A Secretaria de Saúde da Prefeitura de Jaraguá do Sul está fazendo um levantamento de todos os setores da pasta para verificar a demanda de reposição de profissionais da saúde e também de aumento na equipe.

O assunto foi levantado durante a sessão legislativa desta quinta-feira (17), pelo líder de governo na Câmara de Vereadores, Pedro Garcia (MDB), que mencionou o interesse da pasta em realizar concurso público.

De acordo com dados da Diretoria de Saúde de Jaraguá do Sul, a Secretaria de Saúde teria necessidade de reposição em seu quadro efetivo de 63 profissionais, relativos ao período dos últimos quatro anos, desde o último concurso público realizado, em 2014.

Aposentarias são o principal motivo de reposição

A maioria seria reposição por aposentadoria, além de pedidos de dispensa, remoção, entre outros.

Além disso, haveria necessidade de mais 20 novos profissionais, pela implantação de novos programas do Ministério da Saúde, como o Nasf (Núcleo de Apoio à Saúde da Família) e o de práticas integrativas complementares.

De acordo com o secretário de Saúde, Dalton Fischer, o levantamento deve ficar pronto nos próximos dias. A intenção é apresentar os números e demanda ao governo, a fim de pleitear as contratações, por meio de concurso público.

No entanto, o secretário de Administração, Argos Burgardt, informa que a administração municipal está priorizando a Educação, sobretudo para a substituição de profissionais contratados em caráter temporário (ACTs).

“Claro que se tiver uma possibilidade podemos incluir também da Saúde, mas seria substituição de ACT, não para ampliar o quadro”, informa o secretário.

Ele adianta ainda que um novo concurso, se houver, ficaria para o fim deste ano – depois do período eleitoral -, ou para o ano que vem.

“Porque nós também não temos certeza quando ao índice do ICMS (Imposto Sobre Circulação de Mercadorias e Serviços) para o ano que vem, e não queremos comprometer o futuro”, pondera.

Demanda

A secretaria de Saúde reforça que, mesmo sem o concurso público, profissionais vêm sendo chamados para reposições emergenciais, por meio dos processos seletivos vigentes, de 2017 e 2018, de modo a não prejudicar o atendimento à população, pela saída de profissionais.

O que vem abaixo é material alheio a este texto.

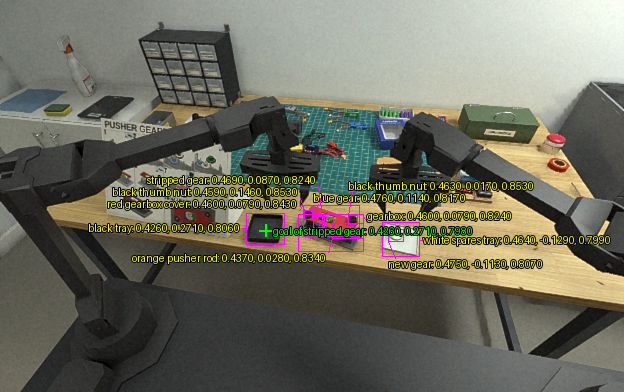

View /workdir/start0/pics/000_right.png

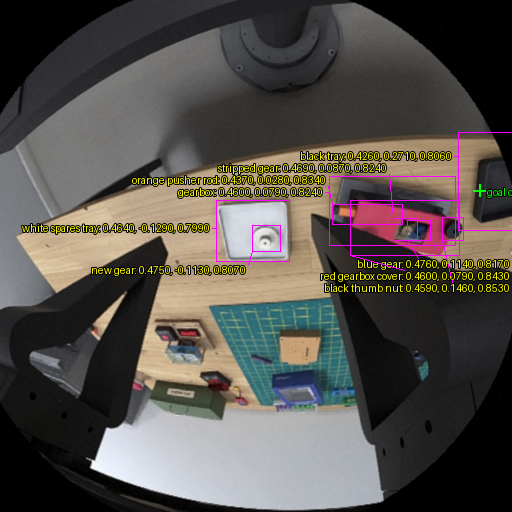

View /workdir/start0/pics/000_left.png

O prazo para essas reposições, no entanto, pode variar de 15 dias a até dois meses, informa o secretário Dalton Fischer.

“Como temos que fazer o remanejamento dos profissionais, para cobrir esses prazos, acaba tendo impacto negativo nas filas de espera”, observa.

De acordo com as informações do Portal da Saúde – consultadas na tarde desta sexta-feira (18) -, na atenção básica existe uma fila de espera de mais de 11,6 mil pacientes, aguardando para atendimento clínico geral.

A estimativa de prazo para atendimento, média dos últimos três meses, é de 154 dias, cerca de cinco meses. Na pediatria, a fila é de mais de 1,2 pacientes, com uma média de espera de 50 dias.

Com a contratação de efetivos por meio de concurso público, a tendência é de estabilizar o quadro de profissionais, otimizando as filas de espera, afirma o secretário.

No entanto, ele ressalta que o concurso é uma das formas de reduzir as filas. Os mutirões de atendimento são outras medidas tomadas pela Secretaria que contribuem para a redução no tempo de espera.